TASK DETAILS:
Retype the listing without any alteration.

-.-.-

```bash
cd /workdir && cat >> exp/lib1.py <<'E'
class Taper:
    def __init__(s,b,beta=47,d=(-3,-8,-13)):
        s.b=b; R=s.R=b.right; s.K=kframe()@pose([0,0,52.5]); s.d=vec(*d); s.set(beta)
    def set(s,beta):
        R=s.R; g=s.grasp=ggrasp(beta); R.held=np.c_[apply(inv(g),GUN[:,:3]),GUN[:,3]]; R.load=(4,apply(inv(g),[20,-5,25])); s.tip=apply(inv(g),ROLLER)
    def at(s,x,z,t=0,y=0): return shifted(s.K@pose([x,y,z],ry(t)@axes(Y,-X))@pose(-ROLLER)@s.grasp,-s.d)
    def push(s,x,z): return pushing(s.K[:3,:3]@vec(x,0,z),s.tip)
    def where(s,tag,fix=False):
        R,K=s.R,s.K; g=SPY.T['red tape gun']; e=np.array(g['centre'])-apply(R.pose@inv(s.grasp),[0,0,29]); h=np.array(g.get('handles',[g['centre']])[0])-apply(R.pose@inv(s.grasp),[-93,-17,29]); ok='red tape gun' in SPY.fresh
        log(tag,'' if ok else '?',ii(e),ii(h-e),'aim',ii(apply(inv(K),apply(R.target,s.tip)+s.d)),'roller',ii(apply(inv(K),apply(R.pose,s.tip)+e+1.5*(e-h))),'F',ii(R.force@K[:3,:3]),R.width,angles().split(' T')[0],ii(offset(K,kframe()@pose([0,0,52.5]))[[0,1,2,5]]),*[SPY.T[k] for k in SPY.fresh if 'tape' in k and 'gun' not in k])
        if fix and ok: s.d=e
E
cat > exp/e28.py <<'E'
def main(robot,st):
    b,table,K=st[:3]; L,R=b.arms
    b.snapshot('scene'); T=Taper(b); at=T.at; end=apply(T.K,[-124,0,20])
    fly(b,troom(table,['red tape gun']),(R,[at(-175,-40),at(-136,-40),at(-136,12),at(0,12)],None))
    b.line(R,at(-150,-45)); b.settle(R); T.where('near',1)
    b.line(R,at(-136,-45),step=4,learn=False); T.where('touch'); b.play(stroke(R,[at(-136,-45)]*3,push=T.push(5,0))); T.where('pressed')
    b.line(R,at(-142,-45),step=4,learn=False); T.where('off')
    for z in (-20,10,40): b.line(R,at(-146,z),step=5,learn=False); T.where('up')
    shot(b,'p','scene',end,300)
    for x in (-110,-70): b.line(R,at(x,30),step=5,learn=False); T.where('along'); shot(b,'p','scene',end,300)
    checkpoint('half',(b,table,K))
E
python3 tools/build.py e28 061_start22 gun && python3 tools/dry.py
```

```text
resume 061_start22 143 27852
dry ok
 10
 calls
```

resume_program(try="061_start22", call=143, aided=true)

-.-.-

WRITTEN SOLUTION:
```bash
cd /workdir && cat >> exp/lib1.py <<'E'
class Taper:
    def __init__(s,b,beta=47,d=(-3,-8,-13)):
        s.b=b; R=s.R=b.right; s.K=kframe()@pose([0,0,52.5]); s.d=vec(*d); s.set(beta)
    def set(s,beta):
        R=s.R; g=s.grasp=ggrasp(beta); R.held=np.c_[apply(inv(g),GUN[:,:3]),GUN[:,3]]; R.load=(4,apply(inv(g),[20,-5,25])); s.tip=apply(inv(g),ROLLER)
    def at(s,x,z,t=0,y=0): return shifted(s.K@pose([x,y,z],ry(t)@axes(Y,-X))@pose(-ROLLER)@s.grasp,-s.d)
    def push(s,x,z): return pushing(s.K[:3,:3]@vec(x,0,z),s.tip)
    def where(s,tag,fix=False):
        R,K=s.R,s.K; g=SPY.T['red tape gun']; e=np.array(g['centre'])-apply(R.pose@inv(s.grasp),[0,0,29]); h=np.array(g.get('handles',[g['centre']])[0])-apply(R.pose@inv(s.grasp),[-93,-17,29]); ok='red tape gun' in SPY.fresh
        log(tag,'' if ok else '?',ii(e),ii(h-e),'aim',ii(apply(inv(K),apply(R.target,s.tip)+s.d)),'roller',ii(apply(inv(K),apply(R.pose,s.tip)+e+1.5*(e-h))),'F',ii(R.force@K[:3,:3]),R.width,angles().split(' T')[0],ii(offset(K,kframe()@pose([0,0,52.5]))[[0,1,2,5]]),*[SPY.T[k] for k in SPY.fresh if 'tape' in k and 'gun' not in k])
        if fix and ok: s.d=e
E
cat > exp/e28.py <<'E'
def main(robot,st):
    b,table,K=st[:3]; L,R=b.arms
    b.snapshot('scene'); T=Taper(b); at=T.at; end=apply(T.K,[-124,0,20])
    fly(b,troom(table,['red tape gun']),(R,[at(-175,-40),at(-136,-40),at(-136,12),at(0,12)],None))
    b.line(R,at(-150,-45)); b.settle(R); T.where('near',1)
    b.line(R,at(-136,-45),step=4,learn=False); T.where('touch'); b.play(stroke(R,[at(-136,-45)]*3,push=T.push(5,0))); T.where('pressed')
    b.line(R,at(-142,-45),step=4,learn=False); T.where('off')
    for z in (-20,10,40): b.line(R,at(-146,z),step=5,learn=False); T.where('up')
    shot(b,'p','scene',end,300)
    for x in (-110,-70): b.line(R,at(x,30),step=5,learn=False); T.where('along'); shot(b,'p','scene',end,300)
    checkpoint('half',(b,table,K))
E
python3 tools/build.py e28 061_start22 gun && python3 tools/dry.py
```

```text
resume 061_start22 143 27852
dry ok
 10
 calls
```

resume_program(try="061_start22", call=143, aided=true)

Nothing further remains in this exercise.